Mme [P] [H] demande la somme de 5.000 euros à ce titre, en faisant valoir que l’assureur était parfaitement conscient du fait qu’elle a toujours été l’unique bénéficiaire du contrat d’assurance-vie et que malgré cela, il n’a eu de cesse de lui envoyer des courriers pour réclamer un remboursement, en la menaçant d’une procédure judiciaire au cours de la période comprise entre le 29 avril 2022 et le 21 septembre 2023, ce qui s’apparente à du harcèlement.
La SA Antarius conclut au rejet de cette prétention.
Mme [P] [H] justifie de la réception de courriers et/ou mises en demeure lui demandant de restituer la somme versée en date des 12 décembre 2022, 17 février 2023, 20 mars 2023 et 21 septembre 2023.
Une mise en demeure, qui entraîne des conséquences juridiques dans la perspective d’un procès, ne saurait être assimilée à du harcèlement, pas plus que le fait de tenter une démarche amiable préalablement à une instance judiciaire, quand bien même cela a pu être vécu comme tel.
Il sera en outre relevé qu’il n’est rapporté aucun préjudice particulier.

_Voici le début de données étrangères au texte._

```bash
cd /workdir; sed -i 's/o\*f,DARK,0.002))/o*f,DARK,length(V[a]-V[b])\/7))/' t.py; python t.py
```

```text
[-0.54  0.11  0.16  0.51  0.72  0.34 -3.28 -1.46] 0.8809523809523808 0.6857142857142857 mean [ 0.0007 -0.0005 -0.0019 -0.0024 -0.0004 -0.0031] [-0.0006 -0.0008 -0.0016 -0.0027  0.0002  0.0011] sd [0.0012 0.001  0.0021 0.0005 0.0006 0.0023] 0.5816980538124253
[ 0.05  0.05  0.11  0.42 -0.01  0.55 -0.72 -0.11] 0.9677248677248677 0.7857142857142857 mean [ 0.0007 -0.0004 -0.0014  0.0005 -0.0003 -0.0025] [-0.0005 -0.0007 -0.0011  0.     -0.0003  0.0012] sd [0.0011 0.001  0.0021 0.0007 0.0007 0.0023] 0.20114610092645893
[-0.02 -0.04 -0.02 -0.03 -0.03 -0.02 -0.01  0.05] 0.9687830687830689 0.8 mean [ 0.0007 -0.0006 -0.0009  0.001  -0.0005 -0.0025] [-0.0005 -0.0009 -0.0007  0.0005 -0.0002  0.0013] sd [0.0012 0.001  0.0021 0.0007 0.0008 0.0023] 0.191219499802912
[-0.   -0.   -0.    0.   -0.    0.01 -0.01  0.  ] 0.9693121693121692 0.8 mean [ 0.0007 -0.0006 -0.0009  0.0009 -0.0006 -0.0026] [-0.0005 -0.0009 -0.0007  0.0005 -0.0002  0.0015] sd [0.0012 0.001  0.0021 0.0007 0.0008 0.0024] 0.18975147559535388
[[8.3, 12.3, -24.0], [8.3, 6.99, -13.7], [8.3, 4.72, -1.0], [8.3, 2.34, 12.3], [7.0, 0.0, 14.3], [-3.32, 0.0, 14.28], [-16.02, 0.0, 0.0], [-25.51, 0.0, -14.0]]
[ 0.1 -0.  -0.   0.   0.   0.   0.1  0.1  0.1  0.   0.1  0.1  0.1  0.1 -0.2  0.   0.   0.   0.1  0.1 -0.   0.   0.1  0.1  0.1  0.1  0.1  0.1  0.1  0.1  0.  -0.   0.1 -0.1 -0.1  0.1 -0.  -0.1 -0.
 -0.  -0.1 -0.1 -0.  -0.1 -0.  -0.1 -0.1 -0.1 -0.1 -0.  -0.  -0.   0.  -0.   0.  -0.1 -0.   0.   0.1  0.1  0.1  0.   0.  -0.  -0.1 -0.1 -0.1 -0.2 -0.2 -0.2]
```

La demande sera en conséquence, rejetée.
Sur les frais du procès
En application des articles 696 et 700 du code de procédure civile, la partie perdante est condamnée aux dépens, à moins que le juge, par décision motivée, n’en mette la totalité ou une fraction à la charge d’une partie. Elle peut également être condamnée à payer à l’autre une somme que le juge détermine au titre des frais exposés et non compris dans les dépens. A cet égard, le juge tient compte, dans tous les cas, de l’équité ou de la situation économique de la partie condamnée.
Partie ayant succombé au sens de ces dispositions, la société Antarius sera condamnée aux dépens. Elle sera également condamnée à payer à Mme [P] [H] la somme de 1.500 euros au titre de l’article 700 du code de procédure civile.
Sa demande au titre des frais irrépétibles sera rejetée.
PAR CES MOTIFS
Le Tribunal, statuant publiquement, après débats en audience publique, par jugement contradictoire, prononcé par mise à disposition au greffe et rendu en premier ressort ;
DEBOUTE la SA Antarius de sa demande en répétition de l’indu ;
DECLARE Mme [P] [U] épouse [H] irrecevable en sa demande d’amende civile ;
LA DEBOUTE de sa demande de dommages et intérêts ;
CONDAMNE la SA Antarius aux dépens ;
CONDAMNE la SA Antarius à payer à Mme [P] [U] épouse [H] la somme de 1.500 euros au titre de l’article 700 du code de procédure civile ;
REJETTE la demande au titre des frais irrépétibles formulée par la SA Antarius.